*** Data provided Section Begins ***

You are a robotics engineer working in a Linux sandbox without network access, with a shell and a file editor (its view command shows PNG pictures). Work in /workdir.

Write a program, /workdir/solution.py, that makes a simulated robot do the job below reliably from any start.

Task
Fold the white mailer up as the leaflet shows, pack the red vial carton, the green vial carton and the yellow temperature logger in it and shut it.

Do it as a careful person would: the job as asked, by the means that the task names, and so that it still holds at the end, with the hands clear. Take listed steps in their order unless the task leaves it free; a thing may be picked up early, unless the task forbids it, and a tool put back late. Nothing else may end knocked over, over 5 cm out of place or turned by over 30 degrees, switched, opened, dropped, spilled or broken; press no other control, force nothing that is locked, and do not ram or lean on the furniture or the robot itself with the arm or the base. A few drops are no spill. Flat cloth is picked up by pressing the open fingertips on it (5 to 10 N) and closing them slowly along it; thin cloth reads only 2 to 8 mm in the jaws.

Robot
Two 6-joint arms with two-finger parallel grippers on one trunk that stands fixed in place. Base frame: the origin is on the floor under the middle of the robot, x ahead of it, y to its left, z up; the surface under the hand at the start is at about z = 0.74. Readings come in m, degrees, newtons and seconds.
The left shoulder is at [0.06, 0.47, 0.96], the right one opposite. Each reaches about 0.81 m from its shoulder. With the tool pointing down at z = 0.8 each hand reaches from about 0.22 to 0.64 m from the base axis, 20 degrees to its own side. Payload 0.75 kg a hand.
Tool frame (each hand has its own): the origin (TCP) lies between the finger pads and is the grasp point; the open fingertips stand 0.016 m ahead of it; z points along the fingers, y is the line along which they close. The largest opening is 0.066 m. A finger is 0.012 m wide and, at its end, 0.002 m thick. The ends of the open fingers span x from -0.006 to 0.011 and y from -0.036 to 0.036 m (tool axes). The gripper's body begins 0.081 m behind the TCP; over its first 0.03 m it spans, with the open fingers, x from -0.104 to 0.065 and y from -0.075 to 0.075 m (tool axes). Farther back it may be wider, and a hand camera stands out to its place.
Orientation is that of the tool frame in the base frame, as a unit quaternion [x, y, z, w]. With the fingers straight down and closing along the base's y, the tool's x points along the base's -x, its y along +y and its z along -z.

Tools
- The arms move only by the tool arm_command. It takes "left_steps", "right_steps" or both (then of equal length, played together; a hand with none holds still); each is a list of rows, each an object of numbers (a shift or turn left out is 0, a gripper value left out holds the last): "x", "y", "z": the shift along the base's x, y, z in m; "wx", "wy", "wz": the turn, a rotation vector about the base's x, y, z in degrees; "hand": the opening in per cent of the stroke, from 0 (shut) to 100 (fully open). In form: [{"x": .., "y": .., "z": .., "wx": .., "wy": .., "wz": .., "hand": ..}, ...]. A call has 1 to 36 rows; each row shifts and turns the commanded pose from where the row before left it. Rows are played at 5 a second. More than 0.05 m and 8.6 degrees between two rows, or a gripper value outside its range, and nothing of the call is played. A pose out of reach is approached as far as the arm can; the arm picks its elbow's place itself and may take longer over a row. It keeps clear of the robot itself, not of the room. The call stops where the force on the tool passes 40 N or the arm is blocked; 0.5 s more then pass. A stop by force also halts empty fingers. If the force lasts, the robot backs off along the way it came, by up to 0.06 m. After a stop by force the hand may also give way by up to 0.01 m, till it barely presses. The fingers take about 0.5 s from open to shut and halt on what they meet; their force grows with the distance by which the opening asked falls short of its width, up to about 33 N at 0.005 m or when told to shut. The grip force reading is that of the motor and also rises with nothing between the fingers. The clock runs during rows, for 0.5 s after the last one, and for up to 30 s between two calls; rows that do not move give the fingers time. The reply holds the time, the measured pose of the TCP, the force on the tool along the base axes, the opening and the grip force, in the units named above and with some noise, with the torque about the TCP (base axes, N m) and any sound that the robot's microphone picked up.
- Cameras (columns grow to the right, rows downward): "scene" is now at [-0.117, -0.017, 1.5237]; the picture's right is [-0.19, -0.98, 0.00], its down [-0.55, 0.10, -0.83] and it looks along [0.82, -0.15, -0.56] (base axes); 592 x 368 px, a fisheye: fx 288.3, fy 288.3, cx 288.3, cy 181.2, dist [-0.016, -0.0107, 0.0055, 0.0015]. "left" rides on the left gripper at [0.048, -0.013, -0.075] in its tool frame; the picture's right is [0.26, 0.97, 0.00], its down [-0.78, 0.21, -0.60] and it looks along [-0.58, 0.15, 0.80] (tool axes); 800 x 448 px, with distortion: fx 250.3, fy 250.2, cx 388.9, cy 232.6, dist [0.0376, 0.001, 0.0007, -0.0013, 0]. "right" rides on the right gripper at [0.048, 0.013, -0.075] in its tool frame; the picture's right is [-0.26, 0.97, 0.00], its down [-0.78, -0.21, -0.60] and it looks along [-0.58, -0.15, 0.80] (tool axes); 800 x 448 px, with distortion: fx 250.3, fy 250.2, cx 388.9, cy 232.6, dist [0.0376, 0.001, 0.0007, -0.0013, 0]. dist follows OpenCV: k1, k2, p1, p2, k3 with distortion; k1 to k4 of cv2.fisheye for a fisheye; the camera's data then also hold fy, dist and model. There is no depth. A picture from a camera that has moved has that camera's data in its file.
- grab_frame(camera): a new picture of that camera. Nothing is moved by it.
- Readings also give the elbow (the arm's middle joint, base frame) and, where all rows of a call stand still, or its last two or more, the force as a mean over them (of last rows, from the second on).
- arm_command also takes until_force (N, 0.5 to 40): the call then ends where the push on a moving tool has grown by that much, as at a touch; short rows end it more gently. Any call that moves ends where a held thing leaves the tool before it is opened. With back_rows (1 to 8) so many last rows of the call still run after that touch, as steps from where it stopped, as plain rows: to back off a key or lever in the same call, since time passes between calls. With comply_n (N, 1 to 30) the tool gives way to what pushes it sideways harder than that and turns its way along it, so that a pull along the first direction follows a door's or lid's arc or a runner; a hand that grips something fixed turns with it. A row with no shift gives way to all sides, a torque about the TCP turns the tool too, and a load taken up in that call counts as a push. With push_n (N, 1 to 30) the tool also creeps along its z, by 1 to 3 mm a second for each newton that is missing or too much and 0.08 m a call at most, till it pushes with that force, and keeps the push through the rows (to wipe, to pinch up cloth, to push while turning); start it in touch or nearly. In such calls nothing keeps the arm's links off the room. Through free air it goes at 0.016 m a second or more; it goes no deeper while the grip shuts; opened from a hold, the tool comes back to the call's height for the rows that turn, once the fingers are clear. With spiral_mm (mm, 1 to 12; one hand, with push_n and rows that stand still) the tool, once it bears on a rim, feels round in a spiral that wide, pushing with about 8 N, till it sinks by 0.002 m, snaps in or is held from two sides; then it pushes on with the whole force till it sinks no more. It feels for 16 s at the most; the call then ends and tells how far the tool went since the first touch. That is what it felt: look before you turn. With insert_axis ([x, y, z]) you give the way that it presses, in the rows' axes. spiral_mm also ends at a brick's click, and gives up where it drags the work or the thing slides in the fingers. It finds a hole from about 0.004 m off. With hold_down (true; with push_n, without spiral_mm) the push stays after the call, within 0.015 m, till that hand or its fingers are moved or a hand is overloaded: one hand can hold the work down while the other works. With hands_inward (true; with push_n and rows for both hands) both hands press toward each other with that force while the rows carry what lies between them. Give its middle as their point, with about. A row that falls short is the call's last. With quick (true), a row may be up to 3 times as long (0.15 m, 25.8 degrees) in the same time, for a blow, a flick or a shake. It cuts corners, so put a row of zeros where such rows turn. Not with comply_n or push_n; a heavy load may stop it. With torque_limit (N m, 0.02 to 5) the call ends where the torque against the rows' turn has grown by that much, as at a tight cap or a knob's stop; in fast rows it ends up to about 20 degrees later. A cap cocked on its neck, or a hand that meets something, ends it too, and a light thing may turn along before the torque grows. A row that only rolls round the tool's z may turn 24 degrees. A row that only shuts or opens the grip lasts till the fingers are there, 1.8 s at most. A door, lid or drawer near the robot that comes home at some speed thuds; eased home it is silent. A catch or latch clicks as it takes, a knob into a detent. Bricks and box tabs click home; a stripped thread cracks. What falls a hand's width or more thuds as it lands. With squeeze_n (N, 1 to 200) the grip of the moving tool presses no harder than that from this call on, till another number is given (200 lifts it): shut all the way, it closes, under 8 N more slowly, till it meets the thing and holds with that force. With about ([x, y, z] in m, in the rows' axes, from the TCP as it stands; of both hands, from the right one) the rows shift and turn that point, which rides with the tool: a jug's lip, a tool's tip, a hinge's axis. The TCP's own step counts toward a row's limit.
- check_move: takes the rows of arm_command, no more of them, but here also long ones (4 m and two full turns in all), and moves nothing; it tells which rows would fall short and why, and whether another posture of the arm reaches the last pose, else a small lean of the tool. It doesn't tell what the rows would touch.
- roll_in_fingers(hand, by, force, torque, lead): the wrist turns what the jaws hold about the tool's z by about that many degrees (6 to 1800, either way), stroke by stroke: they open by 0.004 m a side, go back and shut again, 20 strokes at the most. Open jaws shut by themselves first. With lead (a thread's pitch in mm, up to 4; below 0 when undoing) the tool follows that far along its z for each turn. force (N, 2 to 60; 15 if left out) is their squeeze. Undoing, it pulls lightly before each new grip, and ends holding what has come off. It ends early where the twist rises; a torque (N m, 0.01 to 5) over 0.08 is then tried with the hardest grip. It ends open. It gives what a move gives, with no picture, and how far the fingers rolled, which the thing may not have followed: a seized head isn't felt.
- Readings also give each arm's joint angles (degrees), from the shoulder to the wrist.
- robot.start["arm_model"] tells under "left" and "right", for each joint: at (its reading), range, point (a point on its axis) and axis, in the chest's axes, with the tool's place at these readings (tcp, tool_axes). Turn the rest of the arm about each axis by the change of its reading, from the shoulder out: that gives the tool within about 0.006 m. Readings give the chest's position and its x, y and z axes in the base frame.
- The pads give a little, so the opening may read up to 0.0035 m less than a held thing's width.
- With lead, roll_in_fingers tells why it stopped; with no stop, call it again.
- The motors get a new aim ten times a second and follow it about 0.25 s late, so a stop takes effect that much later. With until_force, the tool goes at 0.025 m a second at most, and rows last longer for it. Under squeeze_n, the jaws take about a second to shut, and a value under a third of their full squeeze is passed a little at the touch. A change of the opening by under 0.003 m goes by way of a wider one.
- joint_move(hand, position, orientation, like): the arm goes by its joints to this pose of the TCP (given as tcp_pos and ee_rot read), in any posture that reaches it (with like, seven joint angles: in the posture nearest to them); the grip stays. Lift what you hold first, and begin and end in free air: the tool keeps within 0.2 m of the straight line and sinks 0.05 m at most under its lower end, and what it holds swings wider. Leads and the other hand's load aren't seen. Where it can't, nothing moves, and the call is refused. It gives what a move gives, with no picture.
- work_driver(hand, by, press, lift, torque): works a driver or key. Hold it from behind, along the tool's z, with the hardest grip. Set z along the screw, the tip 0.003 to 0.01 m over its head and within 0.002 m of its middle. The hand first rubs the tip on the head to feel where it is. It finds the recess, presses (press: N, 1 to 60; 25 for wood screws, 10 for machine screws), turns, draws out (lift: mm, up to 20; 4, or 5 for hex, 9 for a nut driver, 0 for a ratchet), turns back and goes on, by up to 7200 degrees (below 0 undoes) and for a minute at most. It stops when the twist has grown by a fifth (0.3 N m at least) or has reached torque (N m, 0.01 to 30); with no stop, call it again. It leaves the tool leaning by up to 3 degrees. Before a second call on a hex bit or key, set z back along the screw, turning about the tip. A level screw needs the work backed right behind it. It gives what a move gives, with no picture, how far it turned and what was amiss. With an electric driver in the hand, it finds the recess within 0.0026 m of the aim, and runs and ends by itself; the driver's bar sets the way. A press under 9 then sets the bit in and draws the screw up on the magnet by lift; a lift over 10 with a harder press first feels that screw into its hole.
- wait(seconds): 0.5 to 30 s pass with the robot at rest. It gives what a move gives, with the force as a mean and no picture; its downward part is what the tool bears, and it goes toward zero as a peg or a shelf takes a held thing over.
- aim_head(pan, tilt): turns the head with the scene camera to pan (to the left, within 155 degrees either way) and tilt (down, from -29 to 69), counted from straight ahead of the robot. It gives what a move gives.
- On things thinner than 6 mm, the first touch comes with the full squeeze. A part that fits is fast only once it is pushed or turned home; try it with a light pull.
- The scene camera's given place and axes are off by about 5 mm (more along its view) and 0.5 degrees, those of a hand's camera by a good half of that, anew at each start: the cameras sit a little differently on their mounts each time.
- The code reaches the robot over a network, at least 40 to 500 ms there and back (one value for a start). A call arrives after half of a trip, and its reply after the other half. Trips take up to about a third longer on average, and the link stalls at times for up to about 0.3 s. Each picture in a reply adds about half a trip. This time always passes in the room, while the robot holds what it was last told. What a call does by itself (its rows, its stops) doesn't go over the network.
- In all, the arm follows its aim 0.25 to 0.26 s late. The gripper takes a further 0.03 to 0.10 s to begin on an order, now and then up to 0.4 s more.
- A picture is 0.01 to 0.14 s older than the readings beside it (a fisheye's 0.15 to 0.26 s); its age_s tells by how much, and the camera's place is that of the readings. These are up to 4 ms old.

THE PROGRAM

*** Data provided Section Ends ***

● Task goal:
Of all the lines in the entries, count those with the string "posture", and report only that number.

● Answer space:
2